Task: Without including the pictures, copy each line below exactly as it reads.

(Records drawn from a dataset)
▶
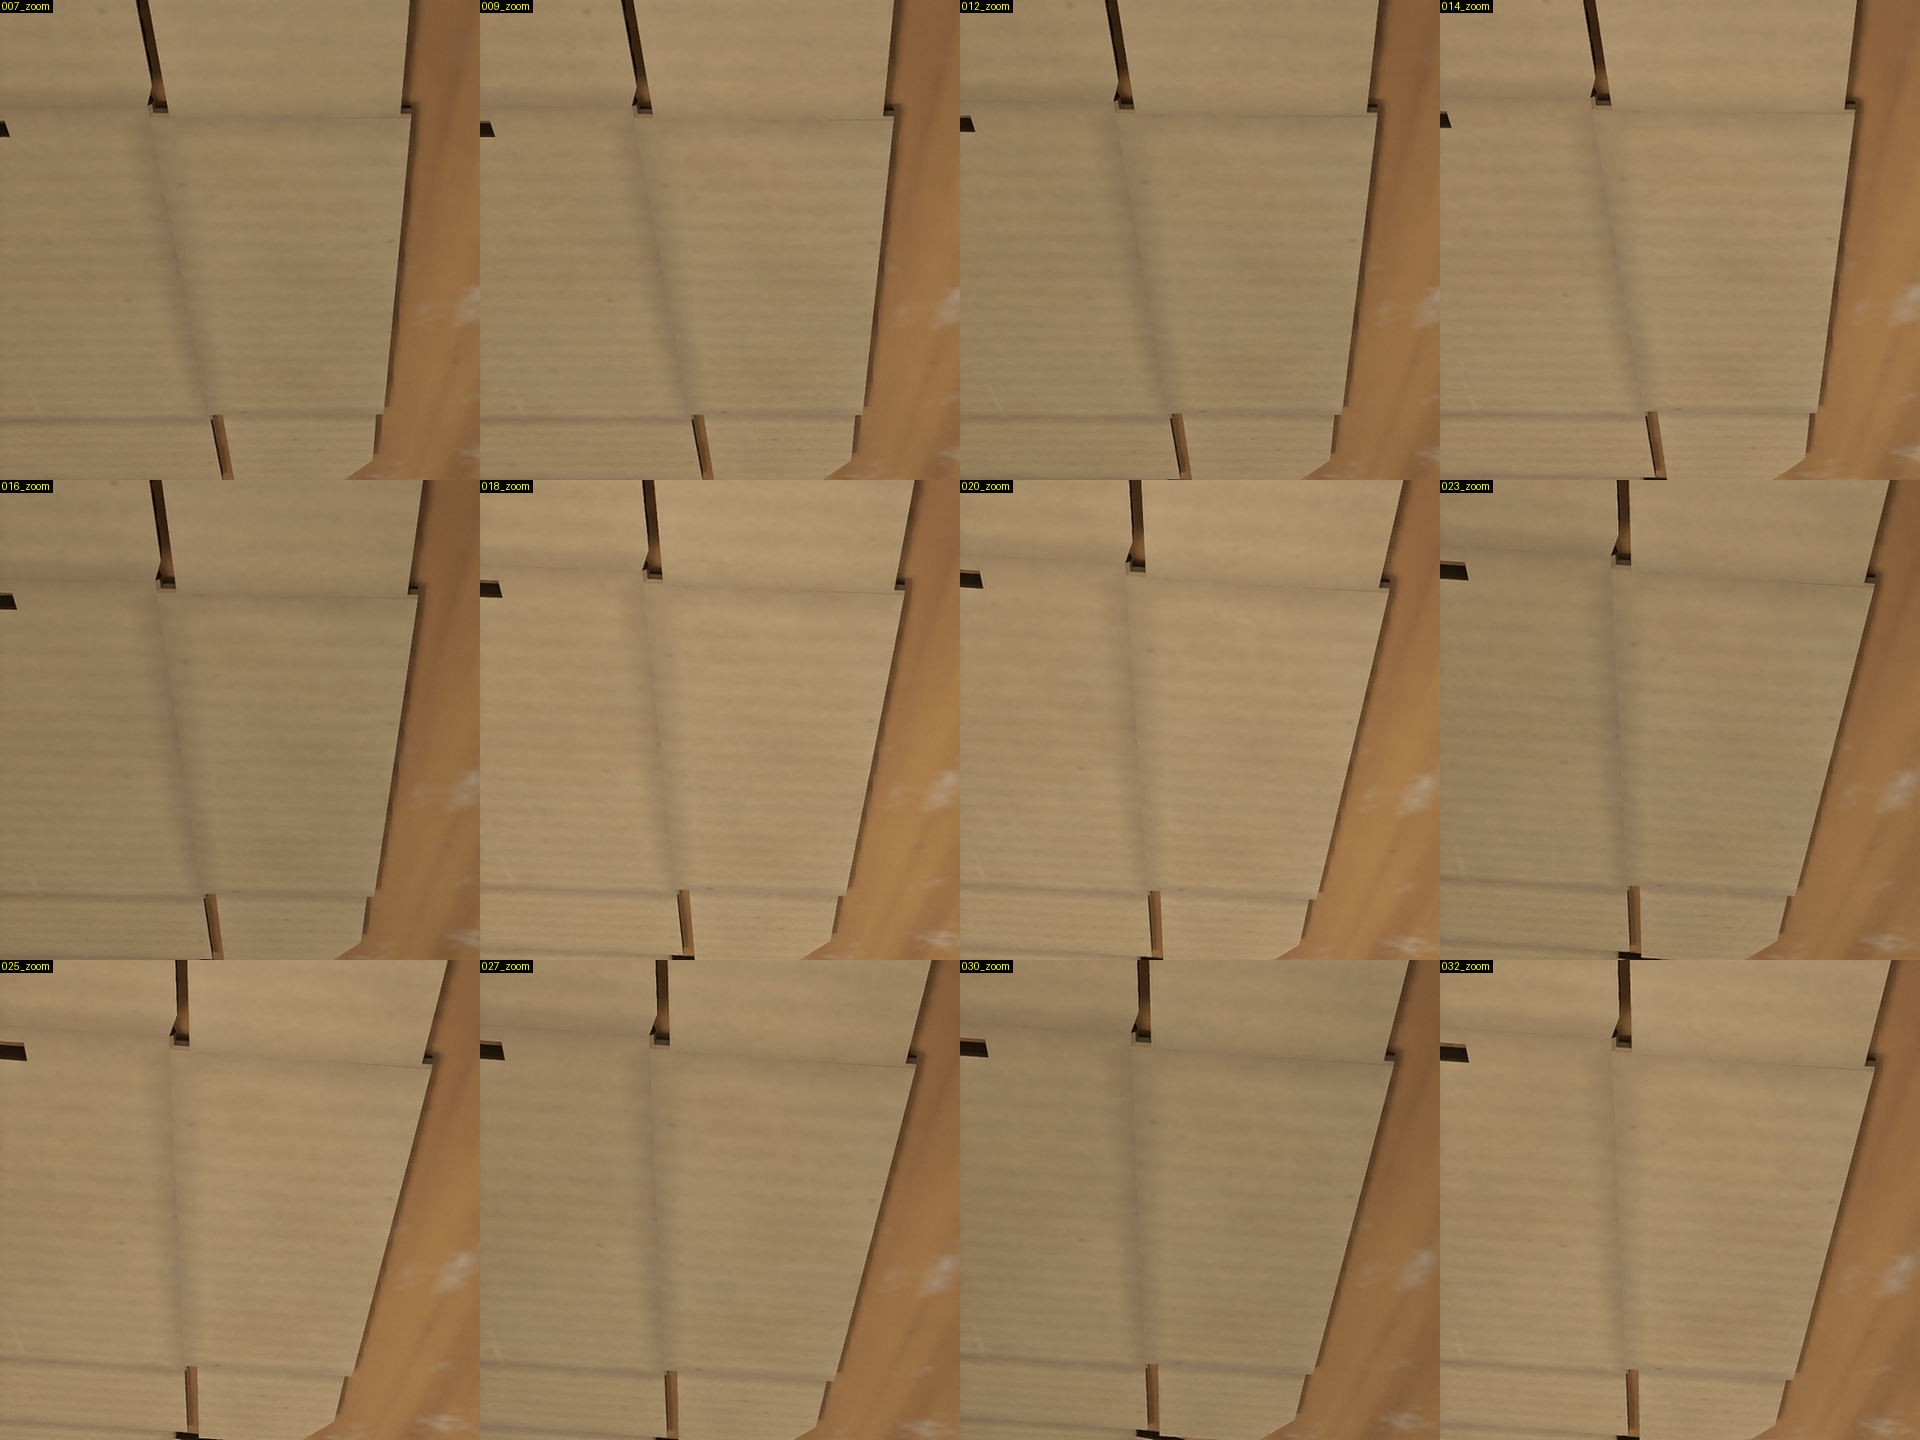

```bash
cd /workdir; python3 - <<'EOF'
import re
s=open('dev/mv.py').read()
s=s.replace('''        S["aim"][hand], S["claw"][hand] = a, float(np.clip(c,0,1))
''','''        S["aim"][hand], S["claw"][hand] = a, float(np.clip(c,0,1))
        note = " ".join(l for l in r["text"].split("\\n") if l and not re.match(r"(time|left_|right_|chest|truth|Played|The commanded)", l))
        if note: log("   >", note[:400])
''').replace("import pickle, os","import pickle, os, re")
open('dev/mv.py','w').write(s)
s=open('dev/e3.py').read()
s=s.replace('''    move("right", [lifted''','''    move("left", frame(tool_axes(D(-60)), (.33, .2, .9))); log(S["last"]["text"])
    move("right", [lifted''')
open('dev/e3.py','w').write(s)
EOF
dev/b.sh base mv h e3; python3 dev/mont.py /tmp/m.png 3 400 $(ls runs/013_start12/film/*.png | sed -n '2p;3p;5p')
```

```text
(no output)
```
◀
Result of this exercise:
```bash
cd /workdir; python3 - <<'EOF'
import re
s=open('dev/mv.py').read()
s=s.replace('''        S["aim"][hand], S["claw"][hand] = a, float(np.clip(c,0,1))
''','''        S["aim"][hand], S["claw"][hand] = a, float(np.clip(c,0,1))
        note = " ".join(l for l in r["text"].split("\\n") if l and not re.match(r"(time|left_|right_|chest|truth|Played|The commanded)", l))
        if note: log("   >", note[:400])
''').replace("import pickle, os","import pickle, os, re")
open('dev/mv.py','w').write(s)
s=open('dev/e3.py').read()
s=s.replace('''    move("right", [lifted''','''    move("left", frame(tool_axes(D(-60)), (.33, .2, .9))); log(S["last"]["text"])
    move("right", [lifted''')
open('dev/e3.py','w').write(s)
EOF
dev/b.sh base mv h e3; python3 dev/mont.py /tmp/m.png 3 400 $(ls runs/013_start12/film/*.png | sed -n '2p;3p;5p')
```

```text
(no output)
```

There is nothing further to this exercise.